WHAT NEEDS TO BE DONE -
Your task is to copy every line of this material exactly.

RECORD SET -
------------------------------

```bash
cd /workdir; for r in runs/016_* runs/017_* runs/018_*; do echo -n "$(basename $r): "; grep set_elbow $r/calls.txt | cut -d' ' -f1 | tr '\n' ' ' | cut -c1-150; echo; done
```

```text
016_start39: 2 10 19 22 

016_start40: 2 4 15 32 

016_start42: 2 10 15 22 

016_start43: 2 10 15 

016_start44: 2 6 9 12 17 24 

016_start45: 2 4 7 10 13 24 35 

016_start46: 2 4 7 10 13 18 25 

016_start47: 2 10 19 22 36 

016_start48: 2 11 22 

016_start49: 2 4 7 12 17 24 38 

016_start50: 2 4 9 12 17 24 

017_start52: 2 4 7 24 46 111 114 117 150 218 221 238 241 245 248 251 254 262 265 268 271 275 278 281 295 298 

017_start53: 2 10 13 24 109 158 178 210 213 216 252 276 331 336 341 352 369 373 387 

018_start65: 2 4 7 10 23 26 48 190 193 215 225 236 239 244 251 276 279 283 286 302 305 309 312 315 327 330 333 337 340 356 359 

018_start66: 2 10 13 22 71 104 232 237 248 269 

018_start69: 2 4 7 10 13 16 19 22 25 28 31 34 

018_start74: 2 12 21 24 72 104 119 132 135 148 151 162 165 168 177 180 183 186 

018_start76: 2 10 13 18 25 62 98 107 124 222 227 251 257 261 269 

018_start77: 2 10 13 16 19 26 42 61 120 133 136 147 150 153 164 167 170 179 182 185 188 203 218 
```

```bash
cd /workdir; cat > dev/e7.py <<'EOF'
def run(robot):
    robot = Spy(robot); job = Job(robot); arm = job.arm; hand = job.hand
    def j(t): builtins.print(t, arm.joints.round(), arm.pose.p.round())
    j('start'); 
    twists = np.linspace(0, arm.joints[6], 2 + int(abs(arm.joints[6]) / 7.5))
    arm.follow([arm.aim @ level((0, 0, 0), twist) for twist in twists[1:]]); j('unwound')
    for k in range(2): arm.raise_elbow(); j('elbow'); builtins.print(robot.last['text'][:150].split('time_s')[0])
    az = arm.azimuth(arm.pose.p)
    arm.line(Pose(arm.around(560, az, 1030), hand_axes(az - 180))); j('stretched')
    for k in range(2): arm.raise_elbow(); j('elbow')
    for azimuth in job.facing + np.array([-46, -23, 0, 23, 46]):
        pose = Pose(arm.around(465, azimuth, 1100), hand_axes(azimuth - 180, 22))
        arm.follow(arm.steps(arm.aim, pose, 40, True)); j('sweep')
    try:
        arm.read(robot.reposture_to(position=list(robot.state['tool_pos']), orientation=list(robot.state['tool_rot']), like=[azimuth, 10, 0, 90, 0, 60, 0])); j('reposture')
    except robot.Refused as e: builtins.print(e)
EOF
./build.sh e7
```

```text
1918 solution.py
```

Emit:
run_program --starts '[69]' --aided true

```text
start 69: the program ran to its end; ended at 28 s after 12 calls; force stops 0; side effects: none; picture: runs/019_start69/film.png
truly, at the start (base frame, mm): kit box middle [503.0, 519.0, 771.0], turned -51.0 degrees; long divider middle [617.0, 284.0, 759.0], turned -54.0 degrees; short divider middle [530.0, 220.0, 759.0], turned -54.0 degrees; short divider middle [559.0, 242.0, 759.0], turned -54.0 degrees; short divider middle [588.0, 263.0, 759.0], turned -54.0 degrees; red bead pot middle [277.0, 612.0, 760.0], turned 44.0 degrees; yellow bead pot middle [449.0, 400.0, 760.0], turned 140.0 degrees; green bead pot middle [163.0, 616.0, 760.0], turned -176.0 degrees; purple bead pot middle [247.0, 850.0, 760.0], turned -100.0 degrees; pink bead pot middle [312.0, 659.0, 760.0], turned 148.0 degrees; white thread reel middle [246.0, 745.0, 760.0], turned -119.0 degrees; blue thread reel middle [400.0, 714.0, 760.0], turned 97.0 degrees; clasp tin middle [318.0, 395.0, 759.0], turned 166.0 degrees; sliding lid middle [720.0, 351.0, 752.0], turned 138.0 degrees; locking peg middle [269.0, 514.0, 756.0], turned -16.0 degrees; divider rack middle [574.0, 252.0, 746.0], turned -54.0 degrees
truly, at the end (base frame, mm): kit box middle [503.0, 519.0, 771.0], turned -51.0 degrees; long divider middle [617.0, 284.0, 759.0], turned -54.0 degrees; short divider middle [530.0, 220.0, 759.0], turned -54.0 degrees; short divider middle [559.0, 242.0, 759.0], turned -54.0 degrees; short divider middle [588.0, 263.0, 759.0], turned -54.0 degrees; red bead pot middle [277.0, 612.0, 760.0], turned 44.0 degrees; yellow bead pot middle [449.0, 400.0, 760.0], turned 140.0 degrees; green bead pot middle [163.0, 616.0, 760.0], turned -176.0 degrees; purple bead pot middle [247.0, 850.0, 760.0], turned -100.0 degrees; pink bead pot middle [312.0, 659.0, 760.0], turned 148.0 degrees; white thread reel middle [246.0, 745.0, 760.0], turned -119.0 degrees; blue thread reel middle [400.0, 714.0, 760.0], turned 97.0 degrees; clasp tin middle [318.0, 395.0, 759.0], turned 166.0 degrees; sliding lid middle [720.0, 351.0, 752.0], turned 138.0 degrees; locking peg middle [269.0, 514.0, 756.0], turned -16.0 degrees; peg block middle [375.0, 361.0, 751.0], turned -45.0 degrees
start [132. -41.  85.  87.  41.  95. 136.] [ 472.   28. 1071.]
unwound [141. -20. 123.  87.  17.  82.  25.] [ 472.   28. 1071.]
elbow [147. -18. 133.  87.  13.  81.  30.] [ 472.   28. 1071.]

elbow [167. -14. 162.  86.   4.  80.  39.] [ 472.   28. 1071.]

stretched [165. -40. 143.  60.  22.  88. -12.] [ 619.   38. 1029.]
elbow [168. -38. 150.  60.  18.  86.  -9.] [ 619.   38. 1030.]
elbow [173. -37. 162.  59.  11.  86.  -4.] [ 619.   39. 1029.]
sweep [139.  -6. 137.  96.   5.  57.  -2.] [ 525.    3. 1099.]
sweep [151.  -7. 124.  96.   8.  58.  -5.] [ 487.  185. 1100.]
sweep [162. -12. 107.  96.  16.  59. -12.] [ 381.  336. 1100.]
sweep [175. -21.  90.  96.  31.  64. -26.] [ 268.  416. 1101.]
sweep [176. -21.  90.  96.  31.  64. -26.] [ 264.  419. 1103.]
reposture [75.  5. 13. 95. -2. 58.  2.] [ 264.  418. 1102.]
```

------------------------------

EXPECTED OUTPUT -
```bash
cd /workdir; for r in runs/016_* runs/017_* runs/018_*; do echo -n "$(basename $r): "; grep set_elbow $r/calls.txt | cut -d' ' -f1 | tr '\n' ' ' | cut -c1-150; echo; done
```

```text
016_start39: 2 10 19 22 

016_start40: 2 4 15 32 

016_start42: 2 10 15 22 

016_start43: 2 10 15 

016_start44: 2 6 9 12 17 24 

016_start45: 2 4 7 10 13 24 35 

016_start46: 2 4 7 10 13 18 25 

016_start47: 2 10 19 22 36 

016_start48: 2 11 22 

016_start49: 2 4 7 12 17 24 38 

016_start50: 2 4 9 12 17 24 

017_start52: 2 4 7 24 46 111 114 117 150 218 221 238 241 245 248 251 254 262 265 268 271 275 278 281 295 298 

017_start53: 2 10 13 24 109 158 178 210 213 216 252 276 331 336 341 352 369 373 387 

018_start65: 2 4 7 10 23 26 48 190 193 215 225 236 239 244 251 276 279 283 286 302 305 309 312 315 327 330 333 337 340 356 359 

018_start66: 2 10 13 22 71 104 232 237 248 269 

018_start69: 2 4 7 10 13 16 19 22 25 28 31 34 

018_start74: 2 12 21 24 72 104 119 132 135 148 151 162 165 168 177 180 183 186 

018_start76: 2 10 13 18 25 62 98 107 124 222 227 251 257 261 269 

018_start77: 2 10 13 16 19 26 42 61 120 133 136 147 150 153 164 167 170 179 182 185 188 203 218 
```

```bash
cd /workdir; cat > dev/e7.py <<'EOF'
def run(robot):
    robot = Spy(robot); job = Job(robot); arm = job.arm; hand = job.hand
    def j(t): builtins.print(t, arm.joints.round(), arm.pose.p.round())
    j('start'); 
    twists = np.linspace(0, arm.joints[6], 2 + int(abs(arm.joints[6]) / 7.5))
    arm.follow([arm.aim @ level((0, 0, 0), twist) for twist in twists[1:]]); j('unwound')
    for k in range(2): arm.raise_elbow(); j('elbow'); builtins.print(robot.last['text'][:150].split('time_s')[0])
    az = arm.azimuth(arm.pose.p)
    arm.line(Pose(arm.around(560, az, 1030), hand_axes(az - 180))); j('stretched')
    for k in range(2): arm.raise_elbow(); j('elbow')
    for azimuth in job.facing + np.array([-46, -23, 0, 23, 46]):
        pose = Pose(arm.around(465, azimuth, 1100), hand_axes(azimuth - 180, 22))
        arm.follow(arm.steps(arm.aim, pose, 40, True)); j('sweep')
    try:
        arm.read(robot.reposture_to(position=list(robot.state['tool_pos']), orientation=list(robot.state['tool_rot']), like=[azimuth, 10, 0, 90, 0, 60, 0])); j('reposture')
    except robot.Refused as e: builtins.print(e)
EOF
./build.sh e7
```

```text
1918 solution.py
```

Emit:
run_program --starts '[69]' --aided true

```text
start 69: the program ran to its end; ended at 28 s after 12 calls; force stops 0; side effects: none; picture: runs/019_start69/film.png
truly, at the start (base frame, mm): kit box middle [503.0, 519.0, 771.0], turned -51.0 degrees; long divider middle [617.0, 284.0, 759.0], turned -54.0 degrees; short divider middle [530.0, 220.0, 759.0], turned -54.0 degrees; short divider middle [559.0, 242.0, 759.0], turned -54.0 degrees; short divider middle [588.0, 263.0, 759.0], turned -54.0 degrees; red bead pot middle [277.0, 612.0, 760.0], turned 44.0 degrees; yellow bead pot middle [449.0, 400.0, 760.0], turned 140.0 degrees; green bead pot middle [163.0, 616.0, 760.0], turned -176.0 degrees; purple bead pot middle [247.0, 850.0, 760.0], turned -100.0 degrees; pink bead pot middle [312.0, 659.0, 760.0], turned 148.0 degrees; white thread reel middle [246.0, 745.0, 760.0], turned -119.0 degrees; blue thread reel middle [400.0, 714.0, 760.0], turned 97.0 degrees; clasp tin middle [318.0, 395.0, 759.0], turned 166.0 degrees; sliding lid middle [720.0, 351.0, 752.0], turned 138.0 degrees; locking peg middle [269.0, 514.0, 756.0], turned -16.0 degrees; divider rack middle [574.0, 252.0, 746.0], turned -54.0 degrees
truly, at the end (base frame, mm): kit box middle [503.0, 519.0, 771.0], turned -51.0 degrees; long divider middle [617.0, 284.0, 759.0], turned -54.0 degrees; short divider middle [530.0, 220.0, 759.0], turned -54.0 degrees; short divider middle [559.0, 242.0, 759.0], turned -54.0 degrees; short divider middle [588.0, 263.0, 759.0], turned -54.0 degrees; red bead pot middle [277.0, 612.0, 760.0], turned 44.0 degrees; yellow bead pot middle [449.0, 400.0, 760.0], turned 140.0 degrees; green bead pot middle [163.0, 616.0, 760.0], turned -176.0 degrees; purple bead pot middle [247.0, 850.0, 760.0], turned -100.0 degrees; pink bead pot middle [312.0, 659.0, 760.0], turned 148.0 degrees; white thread reel middle [246.0, 745.0, 760.0], turned -119.0 degrees; blue thread reel middle [400.0, 714.0, 760.0], turned 97.0 degrees; clasp tin middle [318.0, 395.0, 759.0], turned 166.0 degrees; sliding lid middle [720.0, 351.0, 752.0], turned 138.0 degrees; locking peg middle [269.0, 514.0, 756.0], turned -16.0 degrees; peg block middle [375.0, 361.0, 751.0], turned -45.0 degrees
start [132. -41.  85.  87.  41.  95. 136.] [ 472.   28. 1071.]
unwound [141. -20. 123.  87.  17.  82.  25.] [ 472.   28. 1071.]
elbow [147. -18. 133.  87.  13.  81.  30.] [ 472.   28. 1071.]

elbow [167. -14. 162.  86.   4.  80.  39.] [ 472.   28. 1071.]

stretched [165. -40. 143.  60.  22.  88. -12.] [ 619.   38. 1029.]
elbow [168. -38. 150.  60.  18.  86.  -9.] [ 619.   38. 1030.]
elbow [173. -37. 162.  59.  11.  86.  -4.] [ 619.   39. 1029.]
sweep [139.  -6. 137.  96.   5.  57.  -2.] [ 525.    3. 1099.]
sweep [151.  -7. 124.  96.   8.  58.  -5.] [ 487.  185. 1100.]
sweep [162. -12. 107.  96.  16.  59. -12.] [ 381.  336. 1100.]
sweep [175. -21.  90.  96.  31.  64. -26.] [ 268.  416. 1101.]
sweep [176. -21.  90.  96.  31.  64. -26.] [ 264.  419. 1103.]
reposture [75.  5. 13. 95. -2. 58.  2.] [ 264.  418. 1102.]
```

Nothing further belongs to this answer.